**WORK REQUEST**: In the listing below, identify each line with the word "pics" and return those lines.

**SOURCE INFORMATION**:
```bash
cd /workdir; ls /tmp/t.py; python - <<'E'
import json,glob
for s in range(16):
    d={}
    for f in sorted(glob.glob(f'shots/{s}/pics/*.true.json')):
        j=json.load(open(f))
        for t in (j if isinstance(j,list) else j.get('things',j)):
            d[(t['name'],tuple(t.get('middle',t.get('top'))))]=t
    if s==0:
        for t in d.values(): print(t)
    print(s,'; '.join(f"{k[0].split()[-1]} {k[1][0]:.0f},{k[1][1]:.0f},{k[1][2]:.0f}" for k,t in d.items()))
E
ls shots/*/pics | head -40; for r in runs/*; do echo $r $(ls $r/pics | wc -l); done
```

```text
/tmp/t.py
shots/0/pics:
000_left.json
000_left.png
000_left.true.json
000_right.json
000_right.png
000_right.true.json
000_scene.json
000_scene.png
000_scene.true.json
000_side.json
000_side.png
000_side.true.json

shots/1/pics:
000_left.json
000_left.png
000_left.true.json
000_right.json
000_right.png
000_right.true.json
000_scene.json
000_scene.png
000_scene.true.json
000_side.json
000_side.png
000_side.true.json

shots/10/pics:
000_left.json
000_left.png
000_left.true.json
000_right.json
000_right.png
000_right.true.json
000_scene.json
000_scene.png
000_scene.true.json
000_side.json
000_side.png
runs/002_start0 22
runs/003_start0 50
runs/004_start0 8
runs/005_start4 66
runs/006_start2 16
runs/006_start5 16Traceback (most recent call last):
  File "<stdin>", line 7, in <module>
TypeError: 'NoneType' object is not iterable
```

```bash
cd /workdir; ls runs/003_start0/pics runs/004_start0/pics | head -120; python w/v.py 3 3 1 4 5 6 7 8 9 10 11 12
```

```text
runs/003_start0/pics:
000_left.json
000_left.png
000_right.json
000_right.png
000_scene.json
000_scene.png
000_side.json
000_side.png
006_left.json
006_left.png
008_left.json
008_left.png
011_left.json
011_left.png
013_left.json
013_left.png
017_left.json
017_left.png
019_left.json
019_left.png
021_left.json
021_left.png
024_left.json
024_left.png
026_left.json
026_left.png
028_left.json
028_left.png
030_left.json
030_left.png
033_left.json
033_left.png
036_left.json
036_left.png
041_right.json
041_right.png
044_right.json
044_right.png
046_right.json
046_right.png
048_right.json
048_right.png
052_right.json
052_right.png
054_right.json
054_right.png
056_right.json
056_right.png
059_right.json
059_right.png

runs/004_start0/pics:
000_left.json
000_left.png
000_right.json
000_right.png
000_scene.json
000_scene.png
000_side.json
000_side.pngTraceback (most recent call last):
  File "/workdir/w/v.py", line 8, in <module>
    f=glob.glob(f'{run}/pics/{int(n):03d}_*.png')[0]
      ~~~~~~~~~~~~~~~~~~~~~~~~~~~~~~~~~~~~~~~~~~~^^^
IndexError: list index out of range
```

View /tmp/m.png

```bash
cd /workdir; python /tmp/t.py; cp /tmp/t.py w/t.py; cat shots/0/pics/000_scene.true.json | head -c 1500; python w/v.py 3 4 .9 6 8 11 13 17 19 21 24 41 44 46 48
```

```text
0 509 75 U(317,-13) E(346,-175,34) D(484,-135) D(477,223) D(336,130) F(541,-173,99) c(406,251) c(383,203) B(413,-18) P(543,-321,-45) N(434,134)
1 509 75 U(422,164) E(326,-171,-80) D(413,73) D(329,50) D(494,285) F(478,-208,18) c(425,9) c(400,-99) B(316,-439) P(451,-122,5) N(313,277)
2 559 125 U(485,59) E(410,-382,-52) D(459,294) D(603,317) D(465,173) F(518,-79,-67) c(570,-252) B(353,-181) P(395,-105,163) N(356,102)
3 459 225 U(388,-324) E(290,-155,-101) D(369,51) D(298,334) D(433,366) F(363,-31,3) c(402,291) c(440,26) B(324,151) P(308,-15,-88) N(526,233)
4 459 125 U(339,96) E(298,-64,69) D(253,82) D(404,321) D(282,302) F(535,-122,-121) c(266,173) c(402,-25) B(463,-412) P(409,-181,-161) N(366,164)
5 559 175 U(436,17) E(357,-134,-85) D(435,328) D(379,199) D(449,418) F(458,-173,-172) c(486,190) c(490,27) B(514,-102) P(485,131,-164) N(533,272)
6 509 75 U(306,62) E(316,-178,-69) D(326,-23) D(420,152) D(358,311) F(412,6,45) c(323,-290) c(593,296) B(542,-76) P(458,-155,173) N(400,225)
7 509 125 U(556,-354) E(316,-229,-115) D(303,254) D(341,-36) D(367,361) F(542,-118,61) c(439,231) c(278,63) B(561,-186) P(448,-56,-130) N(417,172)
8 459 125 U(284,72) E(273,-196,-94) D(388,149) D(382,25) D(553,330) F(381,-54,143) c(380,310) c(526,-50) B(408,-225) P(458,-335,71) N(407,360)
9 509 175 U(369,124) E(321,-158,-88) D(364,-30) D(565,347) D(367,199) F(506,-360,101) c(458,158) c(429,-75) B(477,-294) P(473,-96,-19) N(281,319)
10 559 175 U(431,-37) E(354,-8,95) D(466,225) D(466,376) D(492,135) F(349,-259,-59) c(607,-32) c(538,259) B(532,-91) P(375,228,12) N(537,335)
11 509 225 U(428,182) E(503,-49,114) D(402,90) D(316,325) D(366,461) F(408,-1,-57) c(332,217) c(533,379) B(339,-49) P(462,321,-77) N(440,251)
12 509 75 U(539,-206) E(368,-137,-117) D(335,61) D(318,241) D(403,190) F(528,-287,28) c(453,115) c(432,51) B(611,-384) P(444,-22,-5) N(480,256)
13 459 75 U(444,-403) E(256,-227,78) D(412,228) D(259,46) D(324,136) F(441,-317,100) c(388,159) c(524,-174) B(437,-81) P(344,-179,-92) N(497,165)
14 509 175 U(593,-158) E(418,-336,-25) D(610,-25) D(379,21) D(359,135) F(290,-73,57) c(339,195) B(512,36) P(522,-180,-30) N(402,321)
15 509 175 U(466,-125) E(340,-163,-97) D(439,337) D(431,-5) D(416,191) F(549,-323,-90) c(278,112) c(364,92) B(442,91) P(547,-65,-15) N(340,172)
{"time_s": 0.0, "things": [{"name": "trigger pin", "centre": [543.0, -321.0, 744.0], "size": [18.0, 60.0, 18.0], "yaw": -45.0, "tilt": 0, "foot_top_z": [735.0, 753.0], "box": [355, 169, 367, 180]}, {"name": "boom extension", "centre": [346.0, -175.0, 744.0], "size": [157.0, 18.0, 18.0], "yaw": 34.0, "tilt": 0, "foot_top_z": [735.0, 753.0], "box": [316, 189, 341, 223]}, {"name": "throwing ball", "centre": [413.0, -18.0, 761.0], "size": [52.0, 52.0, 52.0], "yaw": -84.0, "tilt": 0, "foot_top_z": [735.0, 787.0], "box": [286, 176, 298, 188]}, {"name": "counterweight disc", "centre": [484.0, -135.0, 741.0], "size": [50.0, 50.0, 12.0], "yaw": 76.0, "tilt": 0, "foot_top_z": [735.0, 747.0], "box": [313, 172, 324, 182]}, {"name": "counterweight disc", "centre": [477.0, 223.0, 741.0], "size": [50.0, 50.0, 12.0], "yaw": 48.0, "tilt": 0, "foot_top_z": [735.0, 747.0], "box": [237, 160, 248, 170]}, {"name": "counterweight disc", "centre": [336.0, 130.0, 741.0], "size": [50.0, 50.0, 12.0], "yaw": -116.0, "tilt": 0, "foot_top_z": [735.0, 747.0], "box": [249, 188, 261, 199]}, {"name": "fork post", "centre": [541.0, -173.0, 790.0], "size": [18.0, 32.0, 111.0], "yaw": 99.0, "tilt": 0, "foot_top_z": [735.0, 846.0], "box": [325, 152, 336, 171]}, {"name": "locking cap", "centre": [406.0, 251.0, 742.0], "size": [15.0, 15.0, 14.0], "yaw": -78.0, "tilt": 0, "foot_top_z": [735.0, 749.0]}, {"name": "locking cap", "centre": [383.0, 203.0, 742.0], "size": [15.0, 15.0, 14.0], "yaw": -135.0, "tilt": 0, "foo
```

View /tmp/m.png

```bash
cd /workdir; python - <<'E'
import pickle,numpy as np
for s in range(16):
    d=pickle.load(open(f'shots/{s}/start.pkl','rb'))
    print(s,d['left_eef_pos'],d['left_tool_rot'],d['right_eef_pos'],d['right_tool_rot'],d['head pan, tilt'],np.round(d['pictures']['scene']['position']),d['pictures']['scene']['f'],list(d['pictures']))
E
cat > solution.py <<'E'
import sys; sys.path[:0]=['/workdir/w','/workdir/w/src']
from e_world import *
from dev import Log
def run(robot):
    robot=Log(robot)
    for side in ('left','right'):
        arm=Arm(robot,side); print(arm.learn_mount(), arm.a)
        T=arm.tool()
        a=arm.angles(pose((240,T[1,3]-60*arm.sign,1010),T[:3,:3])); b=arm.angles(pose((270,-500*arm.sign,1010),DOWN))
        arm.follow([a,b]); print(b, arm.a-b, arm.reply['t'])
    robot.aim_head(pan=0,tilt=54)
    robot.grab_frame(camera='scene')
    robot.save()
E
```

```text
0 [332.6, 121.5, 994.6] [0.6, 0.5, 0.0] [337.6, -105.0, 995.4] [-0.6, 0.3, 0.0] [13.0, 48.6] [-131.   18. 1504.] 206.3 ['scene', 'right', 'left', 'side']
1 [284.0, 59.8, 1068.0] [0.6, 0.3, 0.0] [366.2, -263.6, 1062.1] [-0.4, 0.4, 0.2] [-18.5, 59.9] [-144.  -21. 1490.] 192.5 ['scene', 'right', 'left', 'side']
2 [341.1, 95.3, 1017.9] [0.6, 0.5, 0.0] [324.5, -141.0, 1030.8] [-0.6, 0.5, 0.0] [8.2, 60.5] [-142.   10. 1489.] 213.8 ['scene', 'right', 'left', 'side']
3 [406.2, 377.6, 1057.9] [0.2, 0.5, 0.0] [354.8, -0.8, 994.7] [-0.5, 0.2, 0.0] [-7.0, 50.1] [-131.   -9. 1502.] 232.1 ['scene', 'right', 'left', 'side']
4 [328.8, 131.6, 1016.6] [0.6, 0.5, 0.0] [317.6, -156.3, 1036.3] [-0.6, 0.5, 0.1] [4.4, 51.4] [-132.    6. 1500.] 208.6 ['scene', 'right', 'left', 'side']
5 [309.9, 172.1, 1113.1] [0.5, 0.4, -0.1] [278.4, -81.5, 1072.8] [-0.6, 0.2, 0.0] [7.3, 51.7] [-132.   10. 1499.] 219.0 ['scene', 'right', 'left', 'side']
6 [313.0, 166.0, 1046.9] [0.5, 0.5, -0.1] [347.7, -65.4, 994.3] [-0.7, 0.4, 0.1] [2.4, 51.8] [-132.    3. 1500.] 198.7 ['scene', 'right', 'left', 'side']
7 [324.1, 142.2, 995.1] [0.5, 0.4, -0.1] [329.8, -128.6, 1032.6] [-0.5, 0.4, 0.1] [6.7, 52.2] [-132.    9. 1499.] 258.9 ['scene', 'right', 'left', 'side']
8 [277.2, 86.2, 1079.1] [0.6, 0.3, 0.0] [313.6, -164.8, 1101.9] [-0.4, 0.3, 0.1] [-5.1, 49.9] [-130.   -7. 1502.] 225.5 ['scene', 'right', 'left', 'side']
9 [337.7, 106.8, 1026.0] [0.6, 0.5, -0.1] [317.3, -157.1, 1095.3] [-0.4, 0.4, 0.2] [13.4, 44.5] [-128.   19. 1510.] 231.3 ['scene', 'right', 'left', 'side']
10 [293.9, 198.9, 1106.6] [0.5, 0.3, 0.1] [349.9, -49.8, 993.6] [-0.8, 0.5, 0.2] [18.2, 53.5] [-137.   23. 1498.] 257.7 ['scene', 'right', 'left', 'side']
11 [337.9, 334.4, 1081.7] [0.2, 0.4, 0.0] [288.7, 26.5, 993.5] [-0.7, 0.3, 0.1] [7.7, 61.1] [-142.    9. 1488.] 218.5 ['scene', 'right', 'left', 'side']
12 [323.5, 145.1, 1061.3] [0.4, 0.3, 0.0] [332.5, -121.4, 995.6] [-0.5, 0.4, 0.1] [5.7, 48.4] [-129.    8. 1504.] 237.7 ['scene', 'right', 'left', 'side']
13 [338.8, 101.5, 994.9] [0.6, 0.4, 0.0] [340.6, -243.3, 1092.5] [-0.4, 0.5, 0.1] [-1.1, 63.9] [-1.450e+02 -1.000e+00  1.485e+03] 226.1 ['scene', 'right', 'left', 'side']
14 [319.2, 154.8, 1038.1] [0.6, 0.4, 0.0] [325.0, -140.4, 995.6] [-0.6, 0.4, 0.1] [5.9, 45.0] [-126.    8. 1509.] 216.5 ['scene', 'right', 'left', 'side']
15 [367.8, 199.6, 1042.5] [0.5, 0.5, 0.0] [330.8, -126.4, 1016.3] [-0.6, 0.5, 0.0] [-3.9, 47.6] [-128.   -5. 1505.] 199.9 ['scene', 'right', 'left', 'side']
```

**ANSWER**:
    for f in sorted(glob.glob(f'shots/{s}/pics/*.true.json')):
ls shots/*/pics | head -40; for r in runs/*; do echo $r $(ls $r/pics | wc -l); done
shots/0/pics:
shots/1/pics:
shots/10/pics:
cd /workdir; ls runs/003_start0/pics runs/004_start0/pics | head -120; python w/v.py 3 3 1 4 5 6 7 8 9 10 11 12
runs/003_start0/pics:
runs/004_start0/pics:
    f=glob.glob(f'{run}/pics/{int(n):03d}_*.png')[0]
cd /workdir; python /tmp/t.py; cp /tmp/t.py w/t.py; cat shots/0/pics/000_scene.true.json | head -c 1500; python w/v.py 3 4 .9 6 8 11 13 17 19 21 24 41 44 46 48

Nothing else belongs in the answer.